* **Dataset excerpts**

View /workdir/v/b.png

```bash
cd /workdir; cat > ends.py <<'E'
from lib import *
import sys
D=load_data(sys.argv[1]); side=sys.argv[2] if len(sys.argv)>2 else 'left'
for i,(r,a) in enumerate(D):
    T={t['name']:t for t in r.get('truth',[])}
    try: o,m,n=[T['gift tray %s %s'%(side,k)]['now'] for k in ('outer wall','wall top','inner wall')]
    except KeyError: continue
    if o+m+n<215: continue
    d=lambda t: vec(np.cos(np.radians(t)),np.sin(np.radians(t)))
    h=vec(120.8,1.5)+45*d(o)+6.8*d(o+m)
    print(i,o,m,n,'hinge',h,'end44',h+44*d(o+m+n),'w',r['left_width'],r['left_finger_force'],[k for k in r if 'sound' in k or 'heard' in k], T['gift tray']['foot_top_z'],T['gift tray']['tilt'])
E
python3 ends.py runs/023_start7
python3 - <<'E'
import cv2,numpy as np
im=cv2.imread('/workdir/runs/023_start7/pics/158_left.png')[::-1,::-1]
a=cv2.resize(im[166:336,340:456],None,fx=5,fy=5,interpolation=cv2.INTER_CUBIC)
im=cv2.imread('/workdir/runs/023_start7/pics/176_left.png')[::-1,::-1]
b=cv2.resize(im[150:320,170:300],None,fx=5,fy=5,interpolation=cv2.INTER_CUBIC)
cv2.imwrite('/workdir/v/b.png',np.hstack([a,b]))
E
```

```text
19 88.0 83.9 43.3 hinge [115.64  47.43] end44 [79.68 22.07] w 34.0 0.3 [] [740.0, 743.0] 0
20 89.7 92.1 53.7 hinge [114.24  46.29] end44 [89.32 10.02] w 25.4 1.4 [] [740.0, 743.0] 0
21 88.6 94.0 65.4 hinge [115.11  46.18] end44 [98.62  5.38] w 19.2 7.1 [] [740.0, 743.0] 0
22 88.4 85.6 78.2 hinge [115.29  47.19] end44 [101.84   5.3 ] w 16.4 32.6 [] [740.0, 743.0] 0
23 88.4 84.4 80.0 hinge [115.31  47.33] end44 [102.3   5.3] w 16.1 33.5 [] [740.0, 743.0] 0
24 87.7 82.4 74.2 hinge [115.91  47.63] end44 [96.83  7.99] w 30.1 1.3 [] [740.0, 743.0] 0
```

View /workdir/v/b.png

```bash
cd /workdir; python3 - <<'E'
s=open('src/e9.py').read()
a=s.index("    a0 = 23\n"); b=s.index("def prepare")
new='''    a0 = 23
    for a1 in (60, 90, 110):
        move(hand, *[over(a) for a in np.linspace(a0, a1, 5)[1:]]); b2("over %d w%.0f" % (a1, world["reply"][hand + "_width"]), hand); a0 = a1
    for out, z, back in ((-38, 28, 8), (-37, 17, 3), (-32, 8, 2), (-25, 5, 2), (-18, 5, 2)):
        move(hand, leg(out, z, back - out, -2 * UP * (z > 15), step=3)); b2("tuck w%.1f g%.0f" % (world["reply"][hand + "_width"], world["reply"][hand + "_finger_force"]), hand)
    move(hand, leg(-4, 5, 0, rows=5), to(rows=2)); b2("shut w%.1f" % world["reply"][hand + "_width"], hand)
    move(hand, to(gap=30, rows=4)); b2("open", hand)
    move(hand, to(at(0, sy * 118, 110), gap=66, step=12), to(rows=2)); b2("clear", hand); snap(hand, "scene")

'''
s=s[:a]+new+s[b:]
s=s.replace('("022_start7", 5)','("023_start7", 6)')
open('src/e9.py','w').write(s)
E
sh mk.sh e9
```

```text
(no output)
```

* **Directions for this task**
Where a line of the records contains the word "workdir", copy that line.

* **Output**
View /workdir/v/b.png
cd /workdir; cat > ends.py <<'E'
im=cv2.imread('/workdir/runs/023_start7/pics/158_left.png')[::-1,::-1]
im=cv2.imread('/workdir/runs/023_start7/pics/176_left.png')[::-1,::-1]
cv2.imwrite('/workdir/v/b.png',np.hstack([a,b]))
View /workdir/v/b.png
cd /workdir; python3 - <<'E'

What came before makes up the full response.